Sunday, May 09, 2010

Friction: A non-Socratic dialogue

So Jane Policymaker is driving a minivan. Maynard Keynes is in the passenger seat , Ed Prescott, Robert Lucas are in the second row of seats and Eugene Fama and John Cochrane are in the back seats.

Jane: We are heading for a cliff
Maynard: slam on the brakes

Prescott: I don't see how brakes work. Alan Greenspan has had fewer traffic accidents since he stopped using brakes. I know some people still teach about friction in third rate departments, but they aren't really advancing the science. You'll go just as fast whether you slam on the brake or not. In modern bicycle theory it is assumed that there is no friction so the concept of "braking" is meaningless.

Maynard: Don't listen to him. Slam on the brake. We're all about to die.

John: Yes this is a stressful situation and in stressful situations it is tempting to turn to the fairy tales of our childhood.

Maynard: It's not a fairy tale. It's a brake. It's worked before.

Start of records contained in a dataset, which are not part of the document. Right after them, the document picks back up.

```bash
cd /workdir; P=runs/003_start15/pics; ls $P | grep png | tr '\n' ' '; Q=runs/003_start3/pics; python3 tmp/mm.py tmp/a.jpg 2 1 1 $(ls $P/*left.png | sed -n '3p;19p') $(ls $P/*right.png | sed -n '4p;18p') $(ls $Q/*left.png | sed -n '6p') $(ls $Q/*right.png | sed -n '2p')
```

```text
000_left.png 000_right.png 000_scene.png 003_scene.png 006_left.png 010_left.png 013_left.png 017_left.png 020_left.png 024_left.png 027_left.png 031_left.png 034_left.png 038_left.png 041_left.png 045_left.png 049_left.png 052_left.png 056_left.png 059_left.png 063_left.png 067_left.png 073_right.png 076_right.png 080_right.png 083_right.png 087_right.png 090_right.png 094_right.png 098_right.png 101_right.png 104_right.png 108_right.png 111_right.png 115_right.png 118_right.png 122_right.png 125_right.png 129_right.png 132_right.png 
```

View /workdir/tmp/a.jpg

John and Eugene in unison: Brakes are supposed to work because the disk spins under the brake shoes. If the disk is spinning we are going forward. Therefore brakes can't slow us down. There is a logical contradiction between saying we should brake and that we shouldn't keep going forward.

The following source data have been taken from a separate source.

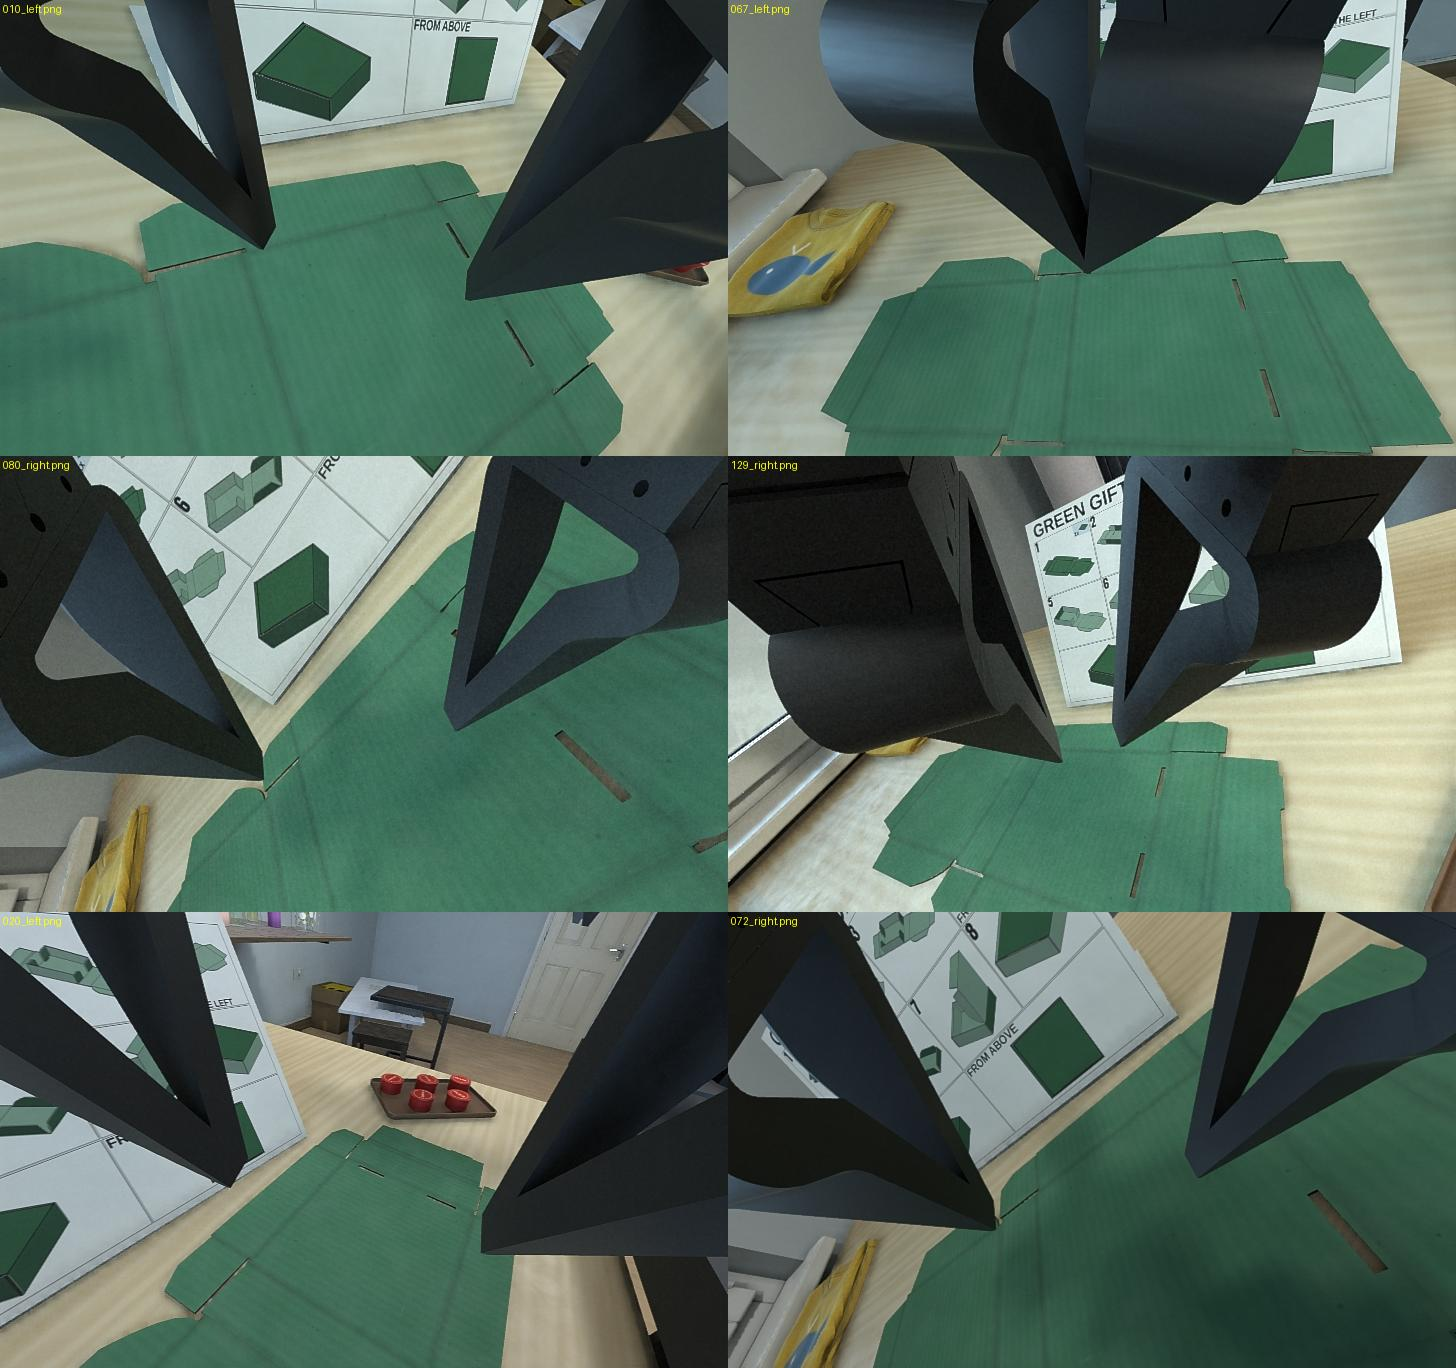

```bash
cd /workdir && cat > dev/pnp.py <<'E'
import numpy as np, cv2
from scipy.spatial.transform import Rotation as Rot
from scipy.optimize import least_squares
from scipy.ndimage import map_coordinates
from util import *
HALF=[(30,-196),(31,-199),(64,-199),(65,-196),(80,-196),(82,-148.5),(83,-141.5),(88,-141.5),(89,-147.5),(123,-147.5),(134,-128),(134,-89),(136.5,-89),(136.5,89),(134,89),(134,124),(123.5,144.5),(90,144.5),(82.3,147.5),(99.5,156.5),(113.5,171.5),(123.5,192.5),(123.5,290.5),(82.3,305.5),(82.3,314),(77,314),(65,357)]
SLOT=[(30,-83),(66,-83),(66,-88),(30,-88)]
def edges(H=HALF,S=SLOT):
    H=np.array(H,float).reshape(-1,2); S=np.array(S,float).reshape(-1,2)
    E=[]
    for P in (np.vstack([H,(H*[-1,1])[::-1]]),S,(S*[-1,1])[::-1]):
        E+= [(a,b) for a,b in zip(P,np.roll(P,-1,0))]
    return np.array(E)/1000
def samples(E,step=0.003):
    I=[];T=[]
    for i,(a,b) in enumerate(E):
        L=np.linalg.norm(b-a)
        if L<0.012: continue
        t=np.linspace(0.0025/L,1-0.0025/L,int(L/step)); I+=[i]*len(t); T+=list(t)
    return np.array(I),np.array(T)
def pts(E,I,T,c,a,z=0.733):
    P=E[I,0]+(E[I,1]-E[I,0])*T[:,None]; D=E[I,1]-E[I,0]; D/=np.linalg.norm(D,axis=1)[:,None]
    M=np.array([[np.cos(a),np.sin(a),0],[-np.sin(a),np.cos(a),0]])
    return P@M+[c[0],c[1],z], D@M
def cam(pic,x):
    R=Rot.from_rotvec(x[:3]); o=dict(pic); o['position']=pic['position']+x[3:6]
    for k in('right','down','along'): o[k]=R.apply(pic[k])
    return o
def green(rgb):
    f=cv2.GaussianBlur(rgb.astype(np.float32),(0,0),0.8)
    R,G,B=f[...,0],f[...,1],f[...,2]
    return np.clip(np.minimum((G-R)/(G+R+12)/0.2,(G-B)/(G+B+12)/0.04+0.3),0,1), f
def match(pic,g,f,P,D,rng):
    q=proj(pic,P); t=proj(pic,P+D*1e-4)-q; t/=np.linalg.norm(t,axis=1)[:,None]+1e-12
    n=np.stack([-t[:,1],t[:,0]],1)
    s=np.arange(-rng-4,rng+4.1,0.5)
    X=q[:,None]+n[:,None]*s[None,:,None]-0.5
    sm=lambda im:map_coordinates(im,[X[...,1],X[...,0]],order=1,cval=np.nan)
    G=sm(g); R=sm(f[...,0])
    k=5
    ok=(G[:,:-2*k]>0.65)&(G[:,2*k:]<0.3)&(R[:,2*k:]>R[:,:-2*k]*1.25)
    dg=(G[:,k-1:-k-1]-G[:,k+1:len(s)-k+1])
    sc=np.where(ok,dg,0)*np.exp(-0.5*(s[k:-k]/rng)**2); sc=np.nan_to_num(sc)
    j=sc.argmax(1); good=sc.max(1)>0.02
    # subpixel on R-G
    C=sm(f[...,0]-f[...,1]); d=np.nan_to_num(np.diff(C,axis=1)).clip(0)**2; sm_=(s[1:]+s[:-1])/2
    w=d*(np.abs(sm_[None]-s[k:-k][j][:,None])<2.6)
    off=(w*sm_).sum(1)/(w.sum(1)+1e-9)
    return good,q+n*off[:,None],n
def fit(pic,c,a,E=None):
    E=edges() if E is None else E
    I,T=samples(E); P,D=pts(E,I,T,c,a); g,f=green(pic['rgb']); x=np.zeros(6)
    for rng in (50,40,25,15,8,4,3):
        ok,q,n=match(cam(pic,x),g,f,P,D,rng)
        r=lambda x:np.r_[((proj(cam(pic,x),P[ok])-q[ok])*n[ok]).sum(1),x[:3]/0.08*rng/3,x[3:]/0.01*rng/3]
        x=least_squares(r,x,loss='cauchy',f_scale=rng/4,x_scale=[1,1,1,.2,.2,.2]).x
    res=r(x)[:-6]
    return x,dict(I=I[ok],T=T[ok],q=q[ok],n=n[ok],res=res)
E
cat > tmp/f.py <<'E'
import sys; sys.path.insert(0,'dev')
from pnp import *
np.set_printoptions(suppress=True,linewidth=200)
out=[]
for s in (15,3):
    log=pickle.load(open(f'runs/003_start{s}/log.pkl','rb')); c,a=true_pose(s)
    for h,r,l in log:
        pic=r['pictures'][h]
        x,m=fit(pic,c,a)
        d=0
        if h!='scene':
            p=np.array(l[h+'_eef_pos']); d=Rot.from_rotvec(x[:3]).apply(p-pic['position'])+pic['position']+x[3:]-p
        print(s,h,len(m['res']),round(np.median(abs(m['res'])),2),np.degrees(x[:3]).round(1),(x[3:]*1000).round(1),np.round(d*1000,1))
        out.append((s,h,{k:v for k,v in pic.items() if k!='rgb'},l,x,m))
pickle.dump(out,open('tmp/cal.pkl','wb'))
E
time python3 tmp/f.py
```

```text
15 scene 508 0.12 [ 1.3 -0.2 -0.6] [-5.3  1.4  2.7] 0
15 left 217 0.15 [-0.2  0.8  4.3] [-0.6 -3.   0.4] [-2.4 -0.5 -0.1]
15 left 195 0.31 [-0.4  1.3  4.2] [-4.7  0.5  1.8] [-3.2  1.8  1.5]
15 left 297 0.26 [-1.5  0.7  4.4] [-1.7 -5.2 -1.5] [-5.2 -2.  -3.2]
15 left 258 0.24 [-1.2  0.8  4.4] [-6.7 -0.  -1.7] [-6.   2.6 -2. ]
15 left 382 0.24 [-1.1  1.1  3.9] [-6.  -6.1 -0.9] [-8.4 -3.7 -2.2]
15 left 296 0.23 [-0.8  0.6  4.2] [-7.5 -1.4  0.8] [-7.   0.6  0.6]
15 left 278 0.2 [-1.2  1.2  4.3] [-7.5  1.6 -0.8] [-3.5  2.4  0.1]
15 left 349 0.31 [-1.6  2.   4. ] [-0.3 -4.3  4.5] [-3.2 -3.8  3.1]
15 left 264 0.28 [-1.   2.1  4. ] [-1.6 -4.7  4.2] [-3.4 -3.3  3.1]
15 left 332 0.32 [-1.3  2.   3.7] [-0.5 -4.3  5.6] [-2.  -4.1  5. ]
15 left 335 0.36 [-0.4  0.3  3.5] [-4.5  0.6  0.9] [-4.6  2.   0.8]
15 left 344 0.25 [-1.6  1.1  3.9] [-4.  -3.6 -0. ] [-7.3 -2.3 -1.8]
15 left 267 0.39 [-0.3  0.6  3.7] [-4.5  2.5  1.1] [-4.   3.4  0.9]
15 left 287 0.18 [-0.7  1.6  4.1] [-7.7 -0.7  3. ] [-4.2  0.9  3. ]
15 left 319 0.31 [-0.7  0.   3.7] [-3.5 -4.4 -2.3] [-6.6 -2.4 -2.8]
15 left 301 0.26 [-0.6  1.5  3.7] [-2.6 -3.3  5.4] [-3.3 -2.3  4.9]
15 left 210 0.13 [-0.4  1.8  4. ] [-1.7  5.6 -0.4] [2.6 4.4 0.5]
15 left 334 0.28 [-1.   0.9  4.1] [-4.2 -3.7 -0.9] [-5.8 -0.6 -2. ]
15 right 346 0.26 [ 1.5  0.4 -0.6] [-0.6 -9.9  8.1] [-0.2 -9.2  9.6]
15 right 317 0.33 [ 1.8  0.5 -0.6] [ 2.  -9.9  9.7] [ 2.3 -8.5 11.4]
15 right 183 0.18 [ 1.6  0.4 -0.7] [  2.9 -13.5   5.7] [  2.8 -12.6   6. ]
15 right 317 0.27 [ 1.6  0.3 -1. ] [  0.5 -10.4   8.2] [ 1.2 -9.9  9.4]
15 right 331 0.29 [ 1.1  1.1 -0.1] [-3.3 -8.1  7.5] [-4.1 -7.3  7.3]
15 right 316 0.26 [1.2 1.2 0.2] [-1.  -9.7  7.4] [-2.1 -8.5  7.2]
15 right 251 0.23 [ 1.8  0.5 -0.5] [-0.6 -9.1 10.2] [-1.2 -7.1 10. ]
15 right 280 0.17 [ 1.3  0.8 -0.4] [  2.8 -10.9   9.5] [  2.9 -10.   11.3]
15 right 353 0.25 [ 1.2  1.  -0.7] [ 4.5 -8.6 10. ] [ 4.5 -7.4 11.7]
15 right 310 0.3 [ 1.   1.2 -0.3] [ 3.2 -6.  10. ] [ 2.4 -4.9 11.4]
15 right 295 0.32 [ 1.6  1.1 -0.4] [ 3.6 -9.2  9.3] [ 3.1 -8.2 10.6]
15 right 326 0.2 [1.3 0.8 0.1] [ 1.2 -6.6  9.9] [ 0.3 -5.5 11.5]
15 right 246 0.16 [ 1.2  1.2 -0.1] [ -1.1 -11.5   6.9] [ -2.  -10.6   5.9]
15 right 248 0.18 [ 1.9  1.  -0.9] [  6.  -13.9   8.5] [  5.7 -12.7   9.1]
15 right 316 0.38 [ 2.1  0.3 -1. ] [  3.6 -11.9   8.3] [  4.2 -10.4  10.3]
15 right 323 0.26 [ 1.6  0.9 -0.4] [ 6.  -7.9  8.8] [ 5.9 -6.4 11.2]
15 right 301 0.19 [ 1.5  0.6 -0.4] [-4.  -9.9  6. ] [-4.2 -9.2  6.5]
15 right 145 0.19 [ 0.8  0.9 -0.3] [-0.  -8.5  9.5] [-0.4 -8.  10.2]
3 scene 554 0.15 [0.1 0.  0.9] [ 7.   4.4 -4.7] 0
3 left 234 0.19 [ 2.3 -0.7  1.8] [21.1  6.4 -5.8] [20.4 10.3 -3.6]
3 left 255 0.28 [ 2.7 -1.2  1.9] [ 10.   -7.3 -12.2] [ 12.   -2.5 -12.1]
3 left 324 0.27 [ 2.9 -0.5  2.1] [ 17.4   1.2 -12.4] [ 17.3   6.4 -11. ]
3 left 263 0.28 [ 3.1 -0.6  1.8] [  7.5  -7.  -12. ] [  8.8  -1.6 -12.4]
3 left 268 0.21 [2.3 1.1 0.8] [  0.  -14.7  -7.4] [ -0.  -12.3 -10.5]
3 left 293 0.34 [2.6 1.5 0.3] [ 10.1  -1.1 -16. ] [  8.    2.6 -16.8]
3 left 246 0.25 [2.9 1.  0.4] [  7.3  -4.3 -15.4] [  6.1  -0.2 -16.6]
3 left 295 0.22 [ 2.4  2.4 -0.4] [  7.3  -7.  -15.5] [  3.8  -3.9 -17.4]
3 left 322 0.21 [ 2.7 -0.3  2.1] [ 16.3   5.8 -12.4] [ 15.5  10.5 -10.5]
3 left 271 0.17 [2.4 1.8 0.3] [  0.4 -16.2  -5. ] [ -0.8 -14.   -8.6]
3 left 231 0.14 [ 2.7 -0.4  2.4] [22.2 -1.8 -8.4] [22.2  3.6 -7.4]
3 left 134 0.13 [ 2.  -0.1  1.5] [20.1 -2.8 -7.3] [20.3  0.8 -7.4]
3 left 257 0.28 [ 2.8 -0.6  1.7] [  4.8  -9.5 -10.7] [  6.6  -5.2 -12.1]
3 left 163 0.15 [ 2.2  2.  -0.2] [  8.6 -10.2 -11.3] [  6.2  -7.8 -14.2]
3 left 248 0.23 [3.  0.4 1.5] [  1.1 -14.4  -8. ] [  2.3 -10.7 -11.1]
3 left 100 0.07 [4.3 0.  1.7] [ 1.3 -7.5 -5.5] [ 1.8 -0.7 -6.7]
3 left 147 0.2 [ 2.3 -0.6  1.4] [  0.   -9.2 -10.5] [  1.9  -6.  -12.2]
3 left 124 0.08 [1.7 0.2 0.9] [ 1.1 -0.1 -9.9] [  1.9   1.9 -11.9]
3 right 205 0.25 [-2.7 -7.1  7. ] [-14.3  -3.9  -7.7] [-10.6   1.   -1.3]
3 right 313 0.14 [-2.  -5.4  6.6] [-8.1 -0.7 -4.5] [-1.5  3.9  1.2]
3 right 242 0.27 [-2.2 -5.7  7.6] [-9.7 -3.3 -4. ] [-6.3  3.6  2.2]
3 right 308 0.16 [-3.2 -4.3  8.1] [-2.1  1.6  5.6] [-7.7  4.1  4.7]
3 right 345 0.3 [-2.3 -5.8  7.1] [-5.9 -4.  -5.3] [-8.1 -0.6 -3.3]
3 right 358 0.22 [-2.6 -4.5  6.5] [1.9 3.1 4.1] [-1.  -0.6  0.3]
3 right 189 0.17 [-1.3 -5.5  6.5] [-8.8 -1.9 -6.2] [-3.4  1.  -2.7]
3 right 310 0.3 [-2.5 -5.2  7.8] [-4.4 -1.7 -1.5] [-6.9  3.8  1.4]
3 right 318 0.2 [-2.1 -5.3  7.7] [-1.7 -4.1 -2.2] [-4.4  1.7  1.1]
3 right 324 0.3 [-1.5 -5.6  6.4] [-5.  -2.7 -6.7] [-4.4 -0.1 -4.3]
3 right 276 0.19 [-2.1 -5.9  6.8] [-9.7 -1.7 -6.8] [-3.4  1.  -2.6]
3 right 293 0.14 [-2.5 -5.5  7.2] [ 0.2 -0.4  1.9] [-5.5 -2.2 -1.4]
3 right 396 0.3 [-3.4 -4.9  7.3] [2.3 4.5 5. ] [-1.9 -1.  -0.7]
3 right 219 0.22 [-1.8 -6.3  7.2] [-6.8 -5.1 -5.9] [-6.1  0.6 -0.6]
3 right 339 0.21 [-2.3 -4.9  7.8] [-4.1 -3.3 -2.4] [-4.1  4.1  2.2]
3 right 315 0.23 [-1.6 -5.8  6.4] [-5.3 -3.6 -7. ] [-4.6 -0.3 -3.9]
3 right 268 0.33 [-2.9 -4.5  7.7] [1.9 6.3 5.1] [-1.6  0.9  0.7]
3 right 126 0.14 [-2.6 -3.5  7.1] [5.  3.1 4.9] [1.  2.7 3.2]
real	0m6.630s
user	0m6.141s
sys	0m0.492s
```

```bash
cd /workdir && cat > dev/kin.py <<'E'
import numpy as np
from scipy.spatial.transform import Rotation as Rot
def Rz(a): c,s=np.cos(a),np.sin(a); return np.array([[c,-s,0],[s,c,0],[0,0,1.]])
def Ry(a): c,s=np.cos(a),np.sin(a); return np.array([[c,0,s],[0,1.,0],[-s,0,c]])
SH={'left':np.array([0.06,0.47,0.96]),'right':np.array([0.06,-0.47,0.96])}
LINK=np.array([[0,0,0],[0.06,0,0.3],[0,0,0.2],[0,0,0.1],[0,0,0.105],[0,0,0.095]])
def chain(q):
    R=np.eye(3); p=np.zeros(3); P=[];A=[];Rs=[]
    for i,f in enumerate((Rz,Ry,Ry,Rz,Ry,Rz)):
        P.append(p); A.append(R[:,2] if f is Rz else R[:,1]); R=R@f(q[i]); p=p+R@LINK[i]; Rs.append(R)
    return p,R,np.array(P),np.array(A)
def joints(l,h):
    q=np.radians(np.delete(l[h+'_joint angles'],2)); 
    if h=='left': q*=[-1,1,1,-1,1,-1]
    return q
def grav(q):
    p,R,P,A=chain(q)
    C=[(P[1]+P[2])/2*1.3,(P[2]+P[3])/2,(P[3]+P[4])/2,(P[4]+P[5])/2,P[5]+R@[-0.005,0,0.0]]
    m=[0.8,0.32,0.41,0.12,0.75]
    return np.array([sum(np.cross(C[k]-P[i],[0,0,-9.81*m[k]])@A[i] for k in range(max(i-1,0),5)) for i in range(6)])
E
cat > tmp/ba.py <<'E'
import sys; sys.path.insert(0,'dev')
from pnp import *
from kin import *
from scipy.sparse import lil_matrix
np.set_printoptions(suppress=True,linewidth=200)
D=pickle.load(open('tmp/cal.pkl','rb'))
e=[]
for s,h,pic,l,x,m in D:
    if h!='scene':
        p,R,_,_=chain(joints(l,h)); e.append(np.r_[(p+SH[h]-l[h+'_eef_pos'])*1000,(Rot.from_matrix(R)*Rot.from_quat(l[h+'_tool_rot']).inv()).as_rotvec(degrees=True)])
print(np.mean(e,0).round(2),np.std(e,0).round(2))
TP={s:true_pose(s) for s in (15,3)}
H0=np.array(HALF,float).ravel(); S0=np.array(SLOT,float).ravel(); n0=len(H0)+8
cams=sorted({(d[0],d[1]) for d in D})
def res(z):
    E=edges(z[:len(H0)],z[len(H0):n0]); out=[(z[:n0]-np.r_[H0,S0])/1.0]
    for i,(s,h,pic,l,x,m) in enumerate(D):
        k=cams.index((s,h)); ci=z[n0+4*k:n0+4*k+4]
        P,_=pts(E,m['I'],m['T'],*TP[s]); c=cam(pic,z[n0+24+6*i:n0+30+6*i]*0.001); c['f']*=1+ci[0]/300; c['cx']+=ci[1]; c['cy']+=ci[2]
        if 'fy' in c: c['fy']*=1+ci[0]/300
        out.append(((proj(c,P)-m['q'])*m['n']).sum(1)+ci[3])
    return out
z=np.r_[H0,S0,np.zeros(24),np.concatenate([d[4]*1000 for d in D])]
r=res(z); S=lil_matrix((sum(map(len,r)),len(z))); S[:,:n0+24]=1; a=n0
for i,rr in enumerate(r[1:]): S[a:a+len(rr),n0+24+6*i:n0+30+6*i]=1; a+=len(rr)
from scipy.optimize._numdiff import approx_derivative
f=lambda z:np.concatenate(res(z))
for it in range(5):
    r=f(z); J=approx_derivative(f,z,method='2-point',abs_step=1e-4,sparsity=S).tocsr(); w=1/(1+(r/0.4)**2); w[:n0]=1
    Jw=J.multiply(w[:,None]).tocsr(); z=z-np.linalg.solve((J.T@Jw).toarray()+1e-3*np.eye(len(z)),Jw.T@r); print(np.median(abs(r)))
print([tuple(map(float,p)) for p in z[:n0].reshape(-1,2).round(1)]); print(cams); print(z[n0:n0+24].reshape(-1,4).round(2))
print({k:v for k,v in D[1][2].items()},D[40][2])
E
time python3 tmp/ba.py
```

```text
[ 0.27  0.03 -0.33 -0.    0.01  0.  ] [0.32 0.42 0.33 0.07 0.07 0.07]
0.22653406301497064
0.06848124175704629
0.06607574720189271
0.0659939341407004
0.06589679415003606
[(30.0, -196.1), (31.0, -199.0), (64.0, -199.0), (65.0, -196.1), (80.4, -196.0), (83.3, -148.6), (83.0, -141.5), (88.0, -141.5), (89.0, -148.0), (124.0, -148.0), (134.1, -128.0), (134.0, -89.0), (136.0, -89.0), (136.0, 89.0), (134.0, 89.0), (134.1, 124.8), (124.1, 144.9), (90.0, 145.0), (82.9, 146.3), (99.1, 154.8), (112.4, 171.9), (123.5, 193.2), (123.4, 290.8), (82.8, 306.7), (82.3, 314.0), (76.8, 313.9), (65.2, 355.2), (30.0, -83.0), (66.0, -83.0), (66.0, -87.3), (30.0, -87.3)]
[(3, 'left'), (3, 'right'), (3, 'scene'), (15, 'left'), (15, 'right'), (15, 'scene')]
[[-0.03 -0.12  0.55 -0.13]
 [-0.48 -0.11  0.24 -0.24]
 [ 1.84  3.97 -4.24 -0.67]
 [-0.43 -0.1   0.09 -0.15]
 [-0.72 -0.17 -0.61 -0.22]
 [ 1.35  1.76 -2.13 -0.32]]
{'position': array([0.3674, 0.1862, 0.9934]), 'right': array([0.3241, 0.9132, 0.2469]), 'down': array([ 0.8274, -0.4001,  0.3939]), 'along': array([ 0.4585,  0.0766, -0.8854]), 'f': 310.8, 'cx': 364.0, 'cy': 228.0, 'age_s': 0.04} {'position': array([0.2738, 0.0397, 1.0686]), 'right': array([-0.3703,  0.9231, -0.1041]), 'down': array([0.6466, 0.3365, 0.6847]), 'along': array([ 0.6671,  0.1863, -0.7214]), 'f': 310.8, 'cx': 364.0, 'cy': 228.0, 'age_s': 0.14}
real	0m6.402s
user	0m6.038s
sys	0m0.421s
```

Jane: You guys in the back seat, don't just tell me Maynard is wrong. Tell me what to do to avoid going over the cliff.

Robert L: Serious analysis is a difficult process and requires a step by step approach starting with simple frictionless models. We expect to have a useful model in roughly thirty years.




Robert W: If you think I'm exagerating explain exactly what is overstated in the above dialogue.